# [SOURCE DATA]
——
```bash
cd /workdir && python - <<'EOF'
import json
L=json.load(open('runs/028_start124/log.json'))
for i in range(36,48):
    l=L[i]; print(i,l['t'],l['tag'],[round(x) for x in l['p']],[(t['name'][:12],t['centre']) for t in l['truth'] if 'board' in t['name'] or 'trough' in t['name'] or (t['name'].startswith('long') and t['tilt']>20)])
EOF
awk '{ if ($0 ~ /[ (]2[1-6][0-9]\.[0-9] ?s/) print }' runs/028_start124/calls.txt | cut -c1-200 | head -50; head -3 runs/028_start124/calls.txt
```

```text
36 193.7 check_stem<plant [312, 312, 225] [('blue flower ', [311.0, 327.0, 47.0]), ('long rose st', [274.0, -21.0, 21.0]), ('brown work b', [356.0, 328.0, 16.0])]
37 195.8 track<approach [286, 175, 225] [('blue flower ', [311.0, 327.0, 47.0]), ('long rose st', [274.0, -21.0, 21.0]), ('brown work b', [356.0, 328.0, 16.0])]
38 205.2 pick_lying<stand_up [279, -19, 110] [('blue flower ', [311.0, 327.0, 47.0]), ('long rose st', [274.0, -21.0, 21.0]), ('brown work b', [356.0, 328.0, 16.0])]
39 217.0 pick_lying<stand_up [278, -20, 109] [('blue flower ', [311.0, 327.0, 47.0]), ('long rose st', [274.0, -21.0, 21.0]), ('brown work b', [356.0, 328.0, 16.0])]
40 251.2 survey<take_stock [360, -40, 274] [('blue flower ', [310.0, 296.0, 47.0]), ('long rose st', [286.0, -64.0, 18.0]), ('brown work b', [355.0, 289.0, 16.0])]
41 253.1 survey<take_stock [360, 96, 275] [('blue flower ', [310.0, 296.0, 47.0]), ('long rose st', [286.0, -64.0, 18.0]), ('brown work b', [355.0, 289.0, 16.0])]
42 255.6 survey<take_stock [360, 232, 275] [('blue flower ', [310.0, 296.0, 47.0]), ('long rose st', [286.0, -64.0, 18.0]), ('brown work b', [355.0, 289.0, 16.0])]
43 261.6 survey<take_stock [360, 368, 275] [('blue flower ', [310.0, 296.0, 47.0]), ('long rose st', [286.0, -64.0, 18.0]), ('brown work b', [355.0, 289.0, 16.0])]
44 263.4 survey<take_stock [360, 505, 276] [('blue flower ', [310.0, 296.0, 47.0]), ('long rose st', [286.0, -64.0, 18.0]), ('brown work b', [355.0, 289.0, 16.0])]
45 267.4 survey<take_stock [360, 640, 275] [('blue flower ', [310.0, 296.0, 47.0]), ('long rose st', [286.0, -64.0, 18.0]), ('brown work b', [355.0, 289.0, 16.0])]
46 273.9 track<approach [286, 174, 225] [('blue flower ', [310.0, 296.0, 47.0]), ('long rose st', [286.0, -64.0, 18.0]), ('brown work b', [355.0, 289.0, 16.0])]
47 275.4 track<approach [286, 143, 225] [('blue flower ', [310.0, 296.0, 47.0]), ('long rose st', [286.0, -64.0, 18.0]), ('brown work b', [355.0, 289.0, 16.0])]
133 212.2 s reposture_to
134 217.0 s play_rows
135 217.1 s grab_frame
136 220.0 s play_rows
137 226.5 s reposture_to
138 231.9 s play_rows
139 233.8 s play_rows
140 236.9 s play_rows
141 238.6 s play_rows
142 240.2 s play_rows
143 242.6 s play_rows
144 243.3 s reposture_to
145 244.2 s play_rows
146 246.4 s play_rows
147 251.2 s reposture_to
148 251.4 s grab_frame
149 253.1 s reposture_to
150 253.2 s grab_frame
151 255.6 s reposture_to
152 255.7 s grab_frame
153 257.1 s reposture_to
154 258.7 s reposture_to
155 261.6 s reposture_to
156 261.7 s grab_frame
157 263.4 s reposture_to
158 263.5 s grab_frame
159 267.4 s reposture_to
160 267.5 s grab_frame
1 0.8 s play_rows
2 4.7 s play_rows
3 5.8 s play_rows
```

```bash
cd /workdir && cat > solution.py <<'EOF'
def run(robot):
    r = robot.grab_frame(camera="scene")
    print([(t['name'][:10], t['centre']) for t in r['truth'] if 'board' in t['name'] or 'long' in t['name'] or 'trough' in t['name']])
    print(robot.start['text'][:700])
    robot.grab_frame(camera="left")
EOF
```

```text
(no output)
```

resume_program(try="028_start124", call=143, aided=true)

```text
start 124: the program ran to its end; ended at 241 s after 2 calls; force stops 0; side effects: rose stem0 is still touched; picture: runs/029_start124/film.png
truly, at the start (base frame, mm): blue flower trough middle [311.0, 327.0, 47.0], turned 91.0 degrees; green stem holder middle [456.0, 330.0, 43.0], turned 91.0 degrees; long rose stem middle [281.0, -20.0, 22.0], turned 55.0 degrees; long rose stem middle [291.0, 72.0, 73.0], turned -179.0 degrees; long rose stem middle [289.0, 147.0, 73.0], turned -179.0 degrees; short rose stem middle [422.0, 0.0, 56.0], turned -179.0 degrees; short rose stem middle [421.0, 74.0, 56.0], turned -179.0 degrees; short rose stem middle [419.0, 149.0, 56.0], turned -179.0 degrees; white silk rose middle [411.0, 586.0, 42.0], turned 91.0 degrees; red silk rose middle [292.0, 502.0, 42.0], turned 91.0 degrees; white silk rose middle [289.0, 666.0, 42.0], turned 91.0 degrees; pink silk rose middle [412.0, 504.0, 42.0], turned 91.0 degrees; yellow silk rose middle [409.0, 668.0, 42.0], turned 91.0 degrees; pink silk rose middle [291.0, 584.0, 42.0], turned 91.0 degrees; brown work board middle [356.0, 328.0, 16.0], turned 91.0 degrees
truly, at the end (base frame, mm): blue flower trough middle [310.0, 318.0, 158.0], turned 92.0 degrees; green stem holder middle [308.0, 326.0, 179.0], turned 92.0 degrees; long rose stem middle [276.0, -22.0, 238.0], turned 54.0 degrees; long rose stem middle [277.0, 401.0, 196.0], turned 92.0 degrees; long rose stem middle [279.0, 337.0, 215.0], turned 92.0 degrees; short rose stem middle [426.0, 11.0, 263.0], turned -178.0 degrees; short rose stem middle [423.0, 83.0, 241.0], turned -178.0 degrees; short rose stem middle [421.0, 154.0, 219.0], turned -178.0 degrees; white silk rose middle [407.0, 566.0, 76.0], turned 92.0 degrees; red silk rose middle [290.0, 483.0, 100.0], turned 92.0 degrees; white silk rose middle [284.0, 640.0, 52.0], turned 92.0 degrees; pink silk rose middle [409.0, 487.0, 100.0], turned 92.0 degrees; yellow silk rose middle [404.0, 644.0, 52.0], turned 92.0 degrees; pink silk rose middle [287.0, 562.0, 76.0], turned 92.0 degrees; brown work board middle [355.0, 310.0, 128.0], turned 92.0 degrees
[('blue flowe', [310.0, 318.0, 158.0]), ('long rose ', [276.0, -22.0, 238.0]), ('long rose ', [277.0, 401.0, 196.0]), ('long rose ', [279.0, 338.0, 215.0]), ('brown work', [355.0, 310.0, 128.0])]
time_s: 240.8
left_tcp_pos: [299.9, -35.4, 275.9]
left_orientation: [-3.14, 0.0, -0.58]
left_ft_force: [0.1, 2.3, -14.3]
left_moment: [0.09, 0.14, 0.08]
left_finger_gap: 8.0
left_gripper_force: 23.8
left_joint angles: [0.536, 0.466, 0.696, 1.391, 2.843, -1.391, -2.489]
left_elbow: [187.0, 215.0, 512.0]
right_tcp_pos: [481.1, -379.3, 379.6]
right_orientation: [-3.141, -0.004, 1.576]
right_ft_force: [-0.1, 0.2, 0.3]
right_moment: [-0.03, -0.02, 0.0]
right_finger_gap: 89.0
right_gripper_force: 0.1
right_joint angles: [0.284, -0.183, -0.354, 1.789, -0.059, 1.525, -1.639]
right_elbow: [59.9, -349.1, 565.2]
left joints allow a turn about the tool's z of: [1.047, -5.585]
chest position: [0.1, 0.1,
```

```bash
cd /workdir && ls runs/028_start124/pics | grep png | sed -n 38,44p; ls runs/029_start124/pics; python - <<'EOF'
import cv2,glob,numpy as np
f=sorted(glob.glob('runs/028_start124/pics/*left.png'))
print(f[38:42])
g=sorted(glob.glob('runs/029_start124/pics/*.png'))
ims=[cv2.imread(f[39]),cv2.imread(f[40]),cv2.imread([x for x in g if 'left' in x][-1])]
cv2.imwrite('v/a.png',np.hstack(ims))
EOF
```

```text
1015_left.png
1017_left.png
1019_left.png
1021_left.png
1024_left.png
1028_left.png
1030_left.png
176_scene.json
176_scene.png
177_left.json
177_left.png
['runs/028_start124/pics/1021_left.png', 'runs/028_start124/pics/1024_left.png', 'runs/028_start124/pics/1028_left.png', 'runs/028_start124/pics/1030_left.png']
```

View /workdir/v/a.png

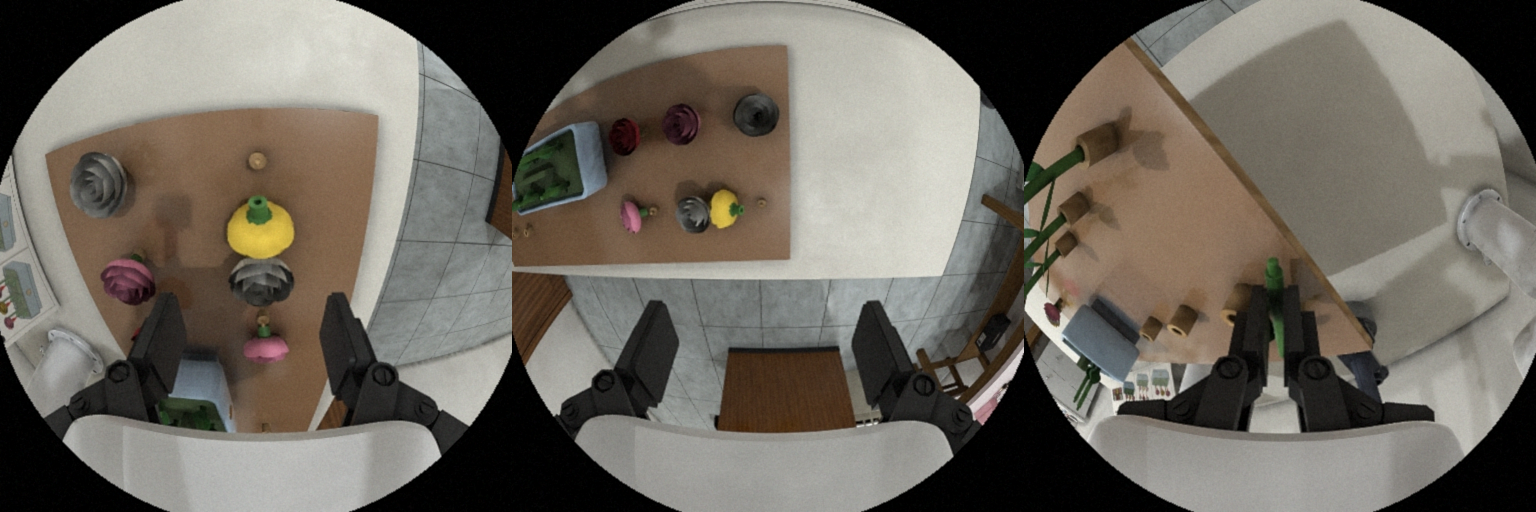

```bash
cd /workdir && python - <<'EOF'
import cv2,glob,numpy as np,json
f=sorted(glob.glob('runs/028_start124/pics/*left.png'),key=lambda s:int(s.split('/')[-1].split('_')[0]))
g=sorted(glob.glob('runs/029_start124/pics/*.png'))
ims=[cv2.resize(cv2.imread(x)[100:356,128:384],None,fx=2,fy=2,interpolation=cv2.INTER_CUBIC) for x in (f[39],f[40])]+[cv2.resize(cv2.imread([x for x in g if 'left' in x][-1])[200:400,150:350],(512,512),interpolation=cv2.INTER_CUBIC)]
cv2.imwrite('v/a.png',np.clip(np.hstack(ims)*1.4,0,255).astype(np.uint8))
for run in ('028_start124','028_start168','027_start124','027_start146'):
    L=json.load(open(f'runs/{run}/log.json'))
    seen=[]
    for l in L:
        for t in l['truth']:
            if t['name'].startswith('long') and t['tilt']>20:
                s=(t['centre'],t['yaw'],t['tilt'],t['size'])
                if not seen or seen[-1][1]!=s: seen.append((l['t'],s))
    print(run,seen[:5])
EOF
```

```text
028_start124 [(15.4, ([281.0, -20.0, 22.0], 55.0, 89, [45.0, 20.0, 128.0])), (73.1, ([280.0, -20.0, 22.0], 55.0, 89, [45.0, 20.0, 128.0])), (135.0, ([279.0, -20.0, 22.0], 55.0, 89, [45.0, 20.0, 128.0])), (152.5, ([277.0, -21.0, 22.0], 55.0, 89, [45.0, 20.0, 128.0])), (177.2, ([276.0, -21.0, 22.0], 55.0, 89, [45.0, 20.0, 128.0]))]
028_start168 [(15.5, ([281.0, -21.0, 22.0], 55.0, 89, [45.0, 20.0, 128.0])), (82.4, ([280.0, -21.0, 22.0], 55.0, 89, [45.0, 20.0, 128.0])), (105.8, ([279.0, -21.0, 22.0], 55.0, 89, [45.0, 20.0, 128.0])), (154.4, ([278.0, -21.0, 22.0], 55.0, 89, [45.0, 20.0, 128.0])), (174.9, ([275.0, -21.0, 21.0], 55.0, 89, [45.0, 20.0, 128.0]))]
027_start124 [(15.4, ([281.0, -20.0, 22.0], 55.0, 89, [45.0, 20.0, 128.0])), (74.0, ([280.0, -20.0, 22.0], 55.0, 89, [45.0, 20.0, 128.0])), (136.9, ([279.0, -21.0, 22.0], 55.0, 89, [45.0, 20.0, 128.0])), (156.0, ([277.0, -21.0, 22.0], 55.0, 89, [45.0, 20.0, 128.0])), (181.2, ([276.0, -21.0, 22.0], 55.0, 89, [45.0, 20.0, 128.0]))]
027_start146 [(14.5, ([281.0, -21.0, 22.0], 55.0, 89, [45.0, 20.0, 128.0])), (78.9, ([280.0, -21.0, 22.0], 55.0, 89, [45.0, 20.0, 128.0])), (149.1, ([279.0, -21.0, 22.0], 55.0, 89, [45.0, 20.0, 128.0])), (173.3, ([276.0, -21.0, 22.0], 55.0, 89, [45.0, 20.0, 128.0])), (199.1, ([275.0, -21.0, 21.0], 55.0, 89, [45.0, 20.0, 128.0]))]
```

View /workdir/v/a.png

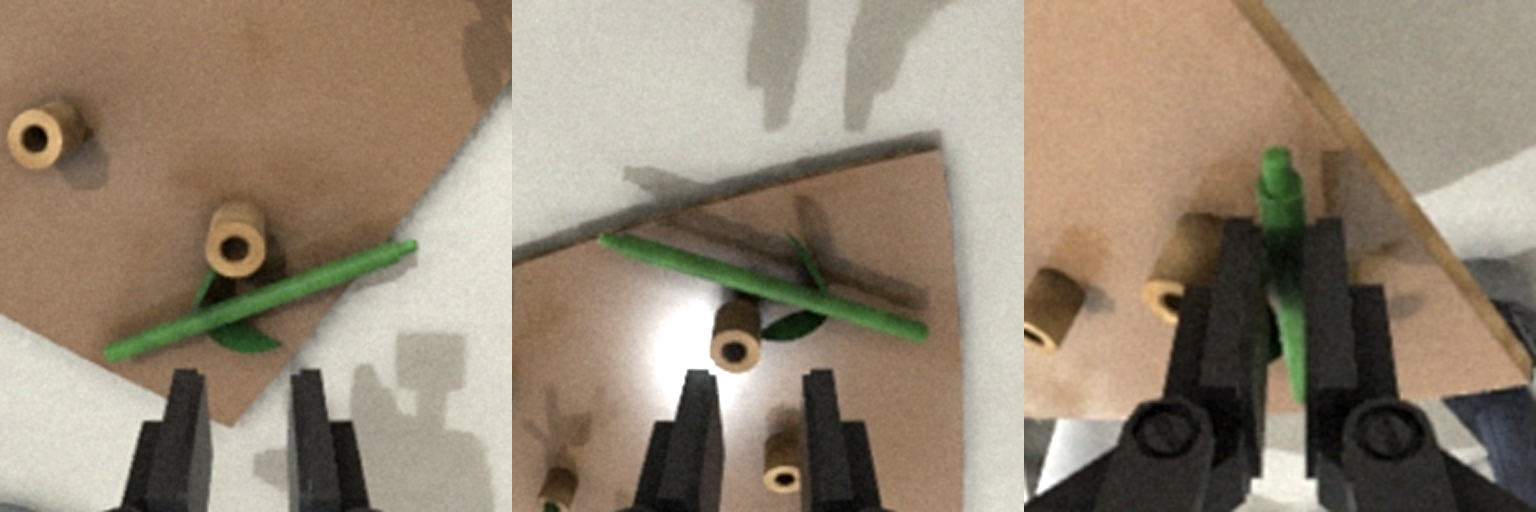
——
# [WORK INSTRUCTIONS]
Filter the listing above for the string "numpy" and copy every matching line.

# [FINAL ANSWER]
import cv2,glob,numpy as np
import cv2,glob,numpy as np,json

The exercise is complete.